FRAUD RESOURCE CENTER
En español | Identity theft occurs when someone obtains someone else’s personal information, such as a Social Security number, home address, date of birth or bank account data, and uses it for fraud or other illicit purposes. The Federal Trade Commission (FTC) recorded more than 650,000 complaints of identity theft in 2019, a 46 percent increase from the previous year, with victims collectively losing $667 million.
And it occurs in many forms: Credit-reporting agency Experian lists 20 types of identity theft. (Some, such as tax ID frauds and Social Security number scams, are discussed in greater detail elsewhere in the Fraud Resource Center.) Some identity thieves specifically target older Americans, who are less likely than the general adult population to take precautionary measures such as monitoring bank and credit card accounts online, a 2018 AARP survey found.
Identity thieves have a range of tactics to get what they need, from old school (stealing your mail) to high tech (massive hacks of banks, retail chains and other companies that stockpile consumer data). Scammers claiming to represent government agencies, utilities or big tech firms might call and ask for personal or financial information, or send phishing emails with links that infect your device with data-harvesting malware.
Once they have your information, fraudsters may use it to open new credit accounts and make big-ticket purchases you might not discover until the bills come due. They might get medical treatment, file tax returns or take out loans in your name. The costs are counted not just in money but in time spent chasing down phony accounts, repairing damaged credit and re-establishing your identity with government and financial institutions.

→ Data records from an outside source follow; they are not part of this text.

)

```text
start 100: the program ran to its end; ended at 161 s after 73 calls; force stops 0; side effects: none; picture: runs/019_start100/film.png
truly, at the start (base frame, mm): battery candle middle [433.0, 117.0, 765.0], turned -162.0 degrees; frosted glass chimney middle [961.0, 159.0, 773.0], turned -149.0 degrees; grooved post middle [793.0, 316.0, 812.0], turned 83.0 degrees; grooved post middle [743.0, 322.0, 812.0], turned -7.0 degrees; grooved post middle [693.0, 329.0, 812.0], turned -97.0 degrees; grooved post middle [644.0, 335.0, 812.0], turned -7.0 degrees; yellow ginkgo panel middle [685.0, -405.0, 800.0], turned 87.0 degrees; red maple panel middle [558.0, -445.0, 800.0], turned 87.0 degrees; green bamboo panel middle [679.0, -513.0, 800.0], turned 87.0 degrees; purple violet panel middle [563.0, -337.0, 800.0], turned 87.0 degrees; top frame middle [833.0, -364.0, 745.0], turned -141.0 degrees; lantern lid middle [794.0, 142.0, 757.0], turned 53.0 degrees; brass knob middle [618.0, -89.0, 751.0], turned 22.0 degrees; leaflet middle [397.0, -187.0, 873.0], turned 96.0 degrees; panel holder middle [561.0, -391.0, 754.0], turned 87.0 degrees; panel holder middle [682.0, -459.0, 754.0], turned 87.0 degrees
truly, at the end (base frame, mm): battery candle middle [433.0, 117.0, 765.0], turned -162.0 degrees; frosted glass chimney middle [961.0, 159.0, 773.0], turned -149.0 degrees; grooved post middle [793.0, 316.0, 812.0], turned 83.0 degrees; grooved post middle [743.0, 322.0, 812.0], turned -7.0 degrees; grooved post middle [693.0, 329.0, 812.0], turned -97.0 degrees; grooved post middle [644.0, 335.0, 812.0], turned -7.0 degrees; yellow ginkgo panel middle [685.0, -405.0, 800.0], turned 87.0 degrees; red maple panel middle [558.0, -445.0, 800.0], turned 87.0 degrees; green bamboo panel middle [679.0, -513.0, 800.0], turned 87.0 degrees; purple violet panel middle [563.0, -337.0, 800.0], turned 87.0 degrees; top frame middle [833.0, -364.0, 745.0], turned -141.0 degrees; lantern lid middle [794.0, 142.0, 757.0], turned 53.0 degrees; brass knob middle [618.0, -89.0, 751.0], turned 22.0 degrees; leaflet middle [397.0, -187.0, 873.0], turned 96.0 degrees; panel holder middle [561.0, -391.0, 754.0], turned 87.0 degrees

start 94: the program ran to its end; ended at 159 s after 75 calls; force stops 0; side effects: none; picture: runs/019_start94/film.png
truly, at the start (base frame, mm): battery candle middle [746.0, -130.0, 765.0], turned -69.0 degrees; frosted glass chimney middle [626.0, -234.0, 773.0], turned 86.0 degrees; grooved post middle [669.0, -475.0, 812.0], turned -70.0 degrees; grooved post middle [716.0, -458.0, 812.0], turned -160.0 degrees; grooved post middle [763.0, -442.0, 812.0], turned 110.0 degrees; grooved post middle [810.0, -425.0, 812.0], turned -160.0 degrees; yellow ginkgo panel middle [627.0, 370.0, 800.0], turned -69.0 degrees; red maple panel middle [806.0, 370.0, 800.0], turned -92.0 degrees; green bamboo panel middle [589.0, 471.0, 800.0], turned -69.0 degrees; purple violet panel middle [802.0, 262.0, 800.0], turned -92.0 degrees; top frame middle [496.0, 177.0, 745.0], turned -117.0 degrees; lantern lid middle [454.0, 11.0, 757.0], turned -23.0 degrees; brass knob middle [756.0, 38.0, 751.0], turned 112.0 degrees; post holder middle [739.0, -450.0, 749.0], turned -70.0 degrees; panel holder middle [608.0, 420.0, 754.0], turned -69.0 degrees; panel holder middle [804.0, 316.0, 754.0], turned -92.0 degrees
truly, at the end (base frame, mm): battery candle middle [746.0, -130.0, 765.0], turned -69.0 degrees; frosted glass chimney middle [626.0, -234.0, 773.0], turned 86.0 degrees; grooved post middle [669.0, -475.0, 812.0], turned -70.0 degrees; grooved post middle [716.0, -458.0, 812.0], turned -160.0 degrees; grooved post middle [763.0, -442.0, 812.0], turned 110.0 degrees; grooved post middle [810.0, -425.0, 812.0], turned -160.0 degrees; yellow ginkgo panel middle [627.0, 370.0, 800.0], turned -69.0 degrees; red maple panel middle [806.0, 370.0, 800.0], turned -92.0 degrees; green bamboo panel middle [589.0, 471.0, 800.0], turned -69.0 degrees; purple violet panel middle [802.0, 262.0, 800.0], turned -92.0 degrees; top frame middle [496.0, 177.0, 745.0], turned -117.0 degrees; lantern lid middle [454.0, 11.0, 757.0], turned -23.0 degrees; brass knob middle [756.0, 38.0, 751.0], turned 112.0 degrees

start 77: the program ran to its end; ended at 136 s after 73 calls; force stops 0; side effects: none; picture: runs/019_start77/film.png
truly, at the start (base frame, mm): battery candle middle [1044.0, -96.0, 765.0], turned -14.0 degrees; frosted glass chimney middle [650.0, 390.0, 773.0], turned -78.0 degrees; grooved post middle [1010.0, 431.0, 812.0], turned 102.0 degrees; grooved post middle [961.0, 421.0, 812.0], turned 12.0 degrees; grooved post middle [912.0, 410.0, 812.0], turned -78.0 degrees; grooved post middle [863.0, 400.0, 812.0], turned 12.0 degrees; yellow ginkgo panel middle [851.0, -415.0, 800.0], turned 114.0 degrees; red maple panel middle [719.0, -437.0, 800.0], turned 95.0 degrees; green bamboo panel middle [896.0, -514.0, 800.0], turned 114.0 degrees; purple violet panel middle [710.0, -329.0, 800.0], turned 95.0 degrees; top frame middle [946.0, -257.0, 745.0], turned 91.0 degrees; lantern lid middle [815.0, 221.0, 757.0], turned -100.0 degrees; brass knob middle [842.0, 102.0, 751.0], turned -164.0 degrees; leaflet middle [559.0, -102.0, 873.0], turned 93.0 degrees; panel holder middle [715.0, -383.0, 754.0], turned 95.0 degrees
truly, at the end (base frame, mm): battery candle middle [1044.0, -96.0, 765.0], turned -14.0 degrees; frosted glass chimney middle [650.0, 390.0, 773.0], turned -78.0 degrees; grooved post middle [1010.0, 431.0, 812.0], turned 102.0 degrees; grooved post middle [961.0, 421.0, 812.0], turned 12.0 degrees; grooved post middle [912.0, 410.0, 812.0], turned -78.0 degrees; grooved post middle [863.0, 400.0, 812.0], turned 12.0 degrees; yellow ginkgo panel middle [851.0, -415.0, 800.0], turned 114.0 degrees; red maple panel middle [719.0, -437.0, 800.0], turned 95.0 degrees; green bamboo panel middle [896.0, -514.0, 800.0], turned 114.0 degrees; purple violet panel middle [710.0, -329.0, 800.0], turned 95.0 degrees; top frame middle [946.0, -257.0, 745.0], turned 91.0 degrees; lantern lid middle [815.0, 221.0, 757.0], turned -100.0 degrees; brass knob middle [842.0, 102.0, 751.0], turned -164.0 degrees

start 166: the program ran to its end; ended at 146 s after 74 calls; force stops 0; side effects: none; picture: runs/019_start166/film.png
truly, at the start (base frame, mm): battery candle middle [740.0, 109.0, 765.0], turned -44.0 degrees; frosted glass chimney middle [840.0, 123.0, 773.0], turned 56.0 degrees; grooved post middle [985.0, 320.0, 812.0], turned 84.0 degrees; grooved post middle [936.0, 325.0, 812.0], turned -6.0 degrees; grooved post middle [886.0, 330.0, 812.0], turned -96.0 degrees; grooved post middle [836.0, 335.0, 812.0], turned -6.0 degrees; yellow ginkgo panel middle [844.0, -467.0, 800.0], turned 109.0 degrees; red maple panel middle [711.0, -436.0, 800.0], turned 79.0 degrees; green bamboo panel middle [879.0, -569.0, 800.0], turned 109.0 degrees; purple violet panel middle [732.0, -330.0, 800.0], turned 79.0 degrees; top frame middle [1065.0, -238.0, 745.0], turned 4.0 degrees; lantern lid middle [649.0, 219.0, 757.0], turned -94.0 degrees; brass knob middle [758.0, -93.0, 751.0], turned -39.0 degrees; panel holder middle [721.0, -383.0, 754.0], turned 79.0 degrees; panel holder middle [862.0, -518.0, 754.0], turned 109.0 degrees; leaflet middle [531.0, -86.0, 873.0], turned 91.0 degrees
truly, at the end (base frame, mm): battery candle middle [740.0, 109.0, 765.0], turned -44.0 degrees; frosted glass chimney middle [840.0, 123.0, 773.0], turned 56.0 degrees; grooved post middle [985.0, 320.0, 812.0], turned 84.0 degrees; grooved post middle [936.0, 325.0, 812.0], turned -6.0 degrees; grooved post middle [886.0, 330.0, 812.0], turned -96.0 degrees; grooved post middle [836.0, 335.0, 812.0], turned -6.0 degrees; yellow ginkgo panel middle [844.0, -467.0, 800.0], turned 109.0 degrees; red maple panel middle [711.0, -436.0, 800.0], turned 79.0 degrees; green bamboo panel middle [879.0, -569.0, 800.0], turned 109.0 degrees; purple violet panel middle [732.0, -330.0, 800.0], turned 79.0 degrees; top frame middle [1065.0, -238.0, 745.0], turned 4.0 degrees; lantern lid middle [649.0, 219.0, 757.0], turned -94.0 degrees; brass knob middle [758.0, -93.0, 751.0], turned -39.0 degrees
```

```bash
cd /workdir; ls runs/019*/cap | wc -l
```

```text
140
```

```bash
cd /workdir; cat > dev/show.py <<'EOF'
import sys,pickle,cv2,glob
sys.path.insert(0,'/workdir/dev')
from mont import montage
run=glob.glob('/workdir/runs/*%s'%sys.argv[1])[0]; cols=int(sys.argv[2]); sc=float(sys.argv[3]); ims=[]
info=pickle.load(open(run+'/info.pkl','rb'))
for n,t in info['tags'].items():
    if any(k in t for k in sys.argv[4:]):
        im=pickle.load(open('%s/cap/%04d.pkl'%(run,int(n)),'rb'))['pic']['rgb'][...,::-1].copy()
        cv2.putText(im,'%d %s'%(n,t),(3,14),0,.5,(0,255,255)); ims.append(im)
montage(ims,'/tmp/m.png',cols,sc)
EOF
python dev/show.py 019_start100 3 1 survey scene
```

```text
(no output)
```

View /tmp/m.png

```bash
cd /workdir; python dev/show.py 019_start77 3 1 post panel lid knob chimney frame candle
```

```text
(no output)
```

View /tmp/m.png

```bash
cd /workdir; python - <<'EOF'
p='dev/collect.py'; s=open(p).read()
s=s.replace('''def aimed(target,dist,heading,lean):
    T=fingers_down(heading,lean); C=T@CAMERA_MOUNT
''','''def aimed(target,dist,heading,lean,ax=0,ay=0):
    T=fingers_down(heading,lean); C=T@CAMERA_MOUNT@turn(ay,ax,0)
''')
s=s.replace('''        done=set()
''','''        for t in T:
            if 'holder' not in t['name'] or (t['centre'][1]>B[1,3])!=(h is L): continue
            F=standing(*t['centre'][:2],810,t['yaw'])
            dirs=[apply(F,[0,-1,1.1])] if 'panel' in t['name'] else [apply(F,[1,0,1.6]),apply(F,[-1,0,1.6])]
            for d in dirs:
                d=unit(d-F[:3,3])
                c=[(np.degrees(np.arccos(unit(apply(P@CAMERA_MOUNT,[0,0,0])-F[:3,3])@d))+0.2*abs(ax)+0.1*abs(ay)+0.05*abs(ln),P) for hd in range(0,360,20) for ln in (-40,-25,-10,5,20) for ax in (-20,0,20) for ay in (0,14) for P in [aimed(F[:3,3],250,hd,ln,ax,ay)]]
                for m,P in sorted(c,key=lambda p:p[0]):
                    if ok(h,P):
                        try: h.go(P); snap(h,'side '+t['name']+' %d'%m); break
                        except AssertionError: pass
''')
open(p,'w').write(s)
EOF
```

As many ways as there are for fraudsters to poach your identity, there are also many simple steps you can take to help keep them at bay.
- Bank and credit card statements list withdrawals or purchases you don’t remember making.
- You get a bill or invoice for financial activity you don’t recognize or medical services you didn’t receive.
- Your credit report lists accounts or liabilities you don’t recognize.
- You are contacted by a debt collector about a debt you don’t owe.
- You have trouble filing your taxes because the Internal Revenue Service says it already has a return from you.
- You receive notice from a bank or company you do business with that it has suffered a data breach.
- Do use security software on your devices, and keep it updated.
- Do set up online access to your bank and credit card accounts. Check them regularly and contact the bank or card provider immediately if you spot any suspicious activity.
- Do switch to paperless billing and financial statements, so you get less sensitive information in the mail.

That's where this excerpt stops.